We formally define $x$ is "right up next to the set" $S$ if: For every open neighborhood around $x$, the neighborhood contains an element of $S$.

This means that if $S$ is the set $(1,3)$, say, the point $1$ is "right up next to" $S$ because every neighborhood of $1$ will "jut into" the set $(1,3)$. A neighborhood with radius "$1$ micron" will contain the point "$1+\frac 12$ a micron that is in $(1,3)$.

(And obviously the point $02.997$ is not "right up next to the set" $(1,3)$ because we can take a really small neighborhood with radius $0.0029$ (so the neighborhood is $(0.9941, .9999)$ that misses $(1,3)$ entirely).

But what if our set is $\mathbb Z$? Obviously the non-integers don't lie "right up next to the set" $\mathbb Z$. But what about the integers themselves.

Is $3$ a limit point of $\mathbb Z$?

If you take really really small neighborhoods of $3$ the only integer that is in that neighborhood is $3$ and every neighborhood around $3$ will have to contain $3$ (as, duh, $3$ is the very center of the neighborhood).

Does this count as but "right up next to the integers"? On the one hand it seems like it must. $3$ is an integer and you can't get any "closer" or right up "next to" than actually being in the set. But on the other hand this seems "unfair" and missing the point. Surely by "lying up right next to" the implication is the point $3$ is "next to" something else other than itself.

So there you have it: Definition 1: is saying points themselves are "right up next to themselves" and a limit point is any point, whether a member of the set or not.

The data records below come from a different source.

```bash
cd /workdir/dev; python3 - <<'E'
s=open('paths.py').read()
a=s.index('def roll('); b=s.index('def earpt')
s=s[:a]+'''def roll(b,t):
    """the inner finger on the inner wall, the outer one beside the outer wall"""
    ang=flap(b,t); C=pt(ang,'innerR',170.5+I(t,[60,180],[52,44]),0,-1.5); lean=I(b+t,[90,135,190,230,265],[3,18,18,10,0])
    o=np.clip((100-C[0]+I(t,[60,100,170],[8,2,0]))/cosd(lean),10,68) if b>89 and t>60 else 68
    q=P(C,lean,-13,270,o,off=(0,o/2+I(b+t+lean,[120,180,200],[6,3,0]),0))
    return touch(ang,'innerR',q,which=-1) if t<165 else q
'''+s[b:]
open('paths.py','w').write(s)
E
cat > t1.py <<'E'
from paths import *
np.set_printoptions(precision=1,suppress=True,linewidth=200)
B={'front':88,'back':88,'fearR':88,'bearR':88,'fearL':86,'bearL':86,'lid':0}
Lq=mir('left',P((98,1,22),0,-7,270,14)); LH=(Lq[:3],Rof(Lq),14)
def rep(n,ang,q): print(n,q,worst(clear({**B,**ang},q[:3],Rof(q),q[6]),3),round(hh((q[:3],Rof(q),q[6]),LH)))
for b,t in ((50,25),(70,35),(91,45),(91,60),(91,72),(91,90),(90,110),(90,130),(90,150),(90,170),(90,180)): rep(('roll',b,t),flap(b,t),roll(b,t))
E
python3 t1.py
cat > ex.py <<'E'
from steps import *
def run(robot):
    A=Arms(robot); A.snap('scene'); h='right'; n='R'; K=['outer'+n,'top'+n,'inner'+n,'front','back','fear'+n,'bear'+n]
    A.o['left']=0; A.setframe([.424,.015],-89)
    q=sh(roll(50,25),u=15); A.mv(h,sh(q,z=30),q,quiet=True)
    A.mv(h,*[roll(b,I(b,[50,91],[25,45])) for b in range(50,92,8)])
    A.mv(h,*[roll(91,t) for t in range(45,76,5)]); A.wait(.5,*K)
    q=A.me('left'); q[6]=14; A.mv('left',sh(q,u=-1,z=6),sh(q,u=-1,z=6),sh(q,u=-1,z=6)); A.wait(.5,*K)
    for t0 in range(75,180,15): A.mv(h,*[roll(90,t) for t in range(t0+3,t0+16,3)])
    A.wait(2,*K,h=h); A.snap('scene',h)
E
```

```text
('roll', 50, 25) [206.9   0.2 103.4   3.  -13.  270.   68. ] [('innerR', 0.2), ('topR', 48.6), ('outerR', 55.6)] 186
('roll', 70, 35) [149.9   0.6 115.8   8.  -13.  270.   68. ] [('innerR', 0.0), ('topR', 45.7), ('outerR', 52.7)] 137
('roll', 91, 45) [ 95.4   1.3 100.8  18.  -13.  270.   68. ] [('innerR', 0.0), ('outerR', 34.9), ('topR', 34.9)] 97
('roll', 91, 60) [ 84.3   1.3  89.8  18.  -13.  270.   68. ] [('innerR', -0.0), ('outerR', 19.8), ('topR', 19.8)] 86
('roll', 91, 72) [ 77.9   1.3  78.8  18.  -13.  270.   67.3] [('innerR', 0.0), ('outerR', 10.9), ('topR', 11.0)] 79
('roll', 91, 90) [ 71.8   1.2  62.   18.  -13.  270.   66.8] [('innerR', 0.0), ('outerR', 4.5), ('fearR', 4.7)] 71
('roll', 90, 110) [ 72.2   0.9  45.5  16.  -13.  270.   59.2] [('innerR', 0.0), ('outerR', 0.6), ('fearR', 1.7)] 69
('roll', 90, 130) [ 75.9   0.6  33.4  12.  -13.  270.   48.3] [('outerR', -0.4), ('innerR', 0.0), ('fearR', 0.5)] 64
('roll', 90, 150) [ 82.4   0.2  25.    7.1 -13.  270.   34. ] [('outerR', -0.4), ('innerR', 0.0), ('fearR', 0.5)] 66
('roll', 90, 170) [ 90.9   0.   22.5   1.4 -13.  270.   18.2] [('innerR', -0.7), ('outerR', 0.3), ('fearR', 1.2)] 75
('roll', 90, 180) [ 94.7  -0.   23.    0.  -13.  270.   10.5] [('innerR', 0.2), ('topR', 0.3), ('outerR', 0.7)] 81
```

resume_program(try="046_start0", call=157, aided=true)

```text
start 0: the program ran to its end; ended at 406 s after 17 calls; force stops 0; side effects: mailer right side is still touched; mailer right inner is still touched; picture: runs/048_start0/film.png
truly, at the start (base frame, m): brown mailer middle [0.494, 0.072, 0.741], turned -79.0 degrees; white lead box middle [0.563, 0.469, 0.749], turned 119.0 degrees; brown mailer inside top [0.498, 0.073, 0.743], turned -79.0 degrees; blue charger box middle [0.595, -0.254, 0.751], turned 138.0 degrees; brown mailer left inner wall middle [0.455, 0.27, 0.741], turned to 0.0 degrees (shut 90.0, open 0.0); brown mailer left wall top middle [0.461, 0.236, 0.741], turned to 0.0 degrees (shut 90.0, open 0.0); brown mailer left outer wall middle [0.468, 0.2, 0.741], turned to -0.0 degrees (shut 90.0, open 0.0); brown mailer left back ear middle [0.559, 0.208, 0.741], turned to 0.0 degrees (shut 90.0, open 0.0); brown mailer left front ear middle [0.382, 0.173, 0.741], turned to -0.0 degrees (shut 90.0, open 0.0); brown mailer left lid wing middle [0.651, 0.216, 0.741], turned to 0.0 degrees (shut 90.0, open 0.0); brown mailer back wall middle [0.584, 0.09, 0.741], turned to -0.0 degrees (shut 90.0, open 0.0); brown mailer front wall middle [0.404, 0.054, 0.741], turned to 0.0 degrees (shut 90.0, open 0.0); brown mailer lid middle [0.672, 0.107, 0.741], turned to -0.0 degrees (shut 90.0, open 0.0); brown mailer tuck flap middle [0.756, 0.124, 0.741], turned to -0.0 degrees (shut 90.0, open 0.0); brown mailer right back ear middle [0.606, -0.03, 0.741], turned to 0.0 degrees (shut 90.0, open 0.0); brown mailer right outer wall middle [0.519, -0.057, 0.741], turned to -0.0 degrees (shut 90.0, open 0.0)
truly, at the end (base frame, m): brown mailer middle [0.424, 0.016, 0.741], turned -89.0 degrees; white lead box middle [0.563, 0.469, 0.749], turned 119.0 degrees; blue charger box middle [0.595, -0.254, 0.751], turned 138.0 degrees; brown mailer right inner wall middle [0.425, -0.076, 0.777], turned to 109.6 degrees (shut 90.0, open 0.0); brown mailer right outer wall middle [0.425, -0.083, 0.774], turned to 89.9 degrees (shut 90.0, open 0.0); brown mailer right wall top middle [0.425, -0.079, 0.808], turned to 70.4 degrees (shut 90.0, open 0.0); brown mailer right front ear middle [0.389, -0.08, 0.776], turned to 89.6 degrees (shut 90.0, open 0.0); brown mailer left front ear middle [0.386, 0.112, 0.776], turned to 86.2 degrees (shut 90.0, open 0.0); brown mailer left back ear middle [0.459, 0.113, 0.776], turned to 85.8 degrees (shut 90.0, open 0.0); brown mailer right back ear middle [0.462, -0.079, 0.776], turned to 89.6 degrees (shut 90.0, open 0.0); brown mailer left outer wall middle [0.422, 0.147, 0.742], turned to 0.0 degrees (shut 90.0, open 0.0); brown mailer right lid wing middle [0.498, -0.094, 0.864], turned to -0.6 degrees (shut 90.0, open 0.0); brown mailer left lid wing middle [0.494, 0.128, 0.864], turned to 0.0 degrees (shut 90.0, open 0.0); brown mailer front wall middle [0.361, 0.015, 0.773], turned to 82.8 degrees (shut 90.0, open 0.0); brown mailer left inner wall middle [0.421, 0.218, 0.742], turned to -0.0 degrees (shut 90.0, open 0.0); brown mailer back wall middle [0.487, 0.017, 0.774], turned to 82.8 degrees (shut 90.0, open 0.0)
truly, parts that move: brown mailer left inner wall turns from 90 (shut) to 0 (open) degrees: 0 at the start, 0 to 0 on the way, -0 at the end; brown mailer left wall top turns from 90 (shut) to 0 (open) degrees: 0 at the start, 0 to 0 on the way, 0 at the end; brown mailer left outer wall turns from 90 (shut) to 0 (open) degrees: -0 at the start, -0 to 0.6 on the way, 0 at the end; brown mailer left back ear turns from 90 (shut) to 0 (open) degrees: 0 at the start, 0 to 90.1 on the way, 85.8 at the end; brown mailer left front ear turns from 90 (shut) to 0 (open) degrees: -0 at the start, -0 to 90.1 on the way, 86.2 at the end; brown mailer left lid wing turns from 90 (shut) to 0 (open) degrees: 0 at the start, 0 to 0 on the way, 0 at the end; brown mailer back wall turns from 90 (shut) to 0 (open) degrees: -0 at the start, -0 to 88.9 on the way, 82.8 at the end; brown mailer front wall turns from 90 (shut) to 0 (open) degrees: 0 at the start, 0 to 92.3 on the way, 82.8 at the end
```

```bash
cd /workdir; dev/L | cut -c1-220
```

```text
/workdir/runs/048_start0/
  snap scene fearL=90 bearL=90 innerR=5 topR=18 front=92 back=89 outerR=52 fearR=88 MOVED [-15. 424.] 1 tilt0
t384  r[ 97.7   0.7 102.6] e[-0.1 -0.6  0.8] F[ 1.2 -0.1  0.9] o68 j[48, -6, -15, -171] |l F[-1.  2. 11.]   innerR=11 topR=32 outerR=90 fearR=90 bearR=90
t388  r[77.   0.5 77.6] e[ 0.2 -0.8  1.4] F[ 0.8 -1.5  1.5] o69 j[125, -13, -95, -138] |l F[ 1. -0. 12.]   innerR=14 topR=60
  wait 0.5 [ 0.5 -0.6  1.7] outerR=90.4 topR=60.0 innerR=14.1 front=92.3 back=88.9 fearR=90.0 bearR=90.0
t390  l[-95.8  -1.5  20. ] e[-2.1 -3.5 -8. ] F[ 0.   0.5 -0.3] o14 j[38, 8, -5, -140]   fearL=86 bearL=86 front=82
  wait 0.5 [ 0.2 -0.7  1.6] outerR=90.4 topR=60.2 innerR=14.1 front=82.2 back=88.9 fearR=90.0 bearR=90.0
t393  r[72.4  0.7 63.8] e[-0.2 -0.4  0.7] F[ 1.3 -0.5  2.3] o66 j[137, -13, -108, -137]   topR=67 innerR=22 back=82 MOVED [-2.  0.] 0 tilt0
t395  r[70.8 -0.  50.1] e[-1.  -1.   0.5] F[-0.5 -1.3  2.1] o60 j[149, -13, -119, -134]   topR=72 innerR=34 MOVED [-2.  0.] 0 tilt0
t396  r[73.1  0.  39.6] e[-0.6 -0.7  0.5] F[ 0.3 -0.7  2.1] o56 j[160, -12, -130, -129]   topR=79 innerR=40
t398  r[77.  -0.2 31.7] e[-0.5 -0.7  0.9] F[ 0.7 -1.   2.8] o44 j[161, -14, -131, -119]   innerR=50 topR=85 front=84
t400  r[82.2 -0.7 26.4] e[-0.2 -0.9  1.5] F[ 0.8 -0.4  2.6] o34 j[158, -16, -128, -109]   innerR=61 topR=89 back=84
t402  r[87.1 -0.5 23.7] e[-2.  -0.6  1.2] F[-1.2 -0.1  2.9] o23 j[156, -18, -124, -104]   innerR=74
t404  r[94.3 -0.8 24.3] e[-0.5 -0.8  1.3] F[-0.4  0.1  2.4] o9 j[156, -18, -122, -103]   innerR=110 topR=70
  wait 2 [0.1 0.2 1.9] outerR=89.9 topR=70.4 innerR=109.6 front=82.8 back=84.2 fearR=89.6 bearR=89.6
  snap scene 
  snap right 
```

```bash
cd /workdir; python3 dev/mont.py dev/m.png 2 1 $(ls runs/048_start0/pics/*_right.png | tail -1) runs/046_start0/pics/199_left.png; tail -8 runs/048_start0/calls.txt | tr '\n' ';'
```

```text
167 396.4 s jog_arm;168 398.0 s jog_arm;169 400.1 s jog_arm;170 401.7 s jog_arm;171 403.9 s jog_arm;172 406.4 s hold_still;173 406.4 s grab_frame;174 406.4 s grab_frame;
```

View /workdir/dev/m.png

Definition 2: is saying points can't be "right up next to themselves" and "right up" implies being "next to" something elss. So a limit point is any point (whether in the set or not) that is "right up next to the set" in that every neighborhood of the limit point contains a member of the set (that differs from the point itself).

So which is "correct"?

Does it matter?

(Okay, confession time. I am very much in the "The second definition is correct" camp and I really do not like definition one. But...)

It doesn't really matter.

The main idea is that we want to define a "closed" set as being a set that contains all these limit points that lie up "right next to it". It doesn't matter if these isolated points that are only next to themselves and no other count or not. Because they are elements of the set they are going to be included as points in the set whether we think they lie next to themselves or not. In defining "closedness" we are concerned whether there are any points not in the set but are nonetheless "right up next" to it. If there are, the set is not closed. But if all points "right up next" are in the set then the set is closed. There's no question about these isolated points being in the set, so whether we think of them as isolated and not "next to" the set or whether we think of them as being "next to themselves" won't matter.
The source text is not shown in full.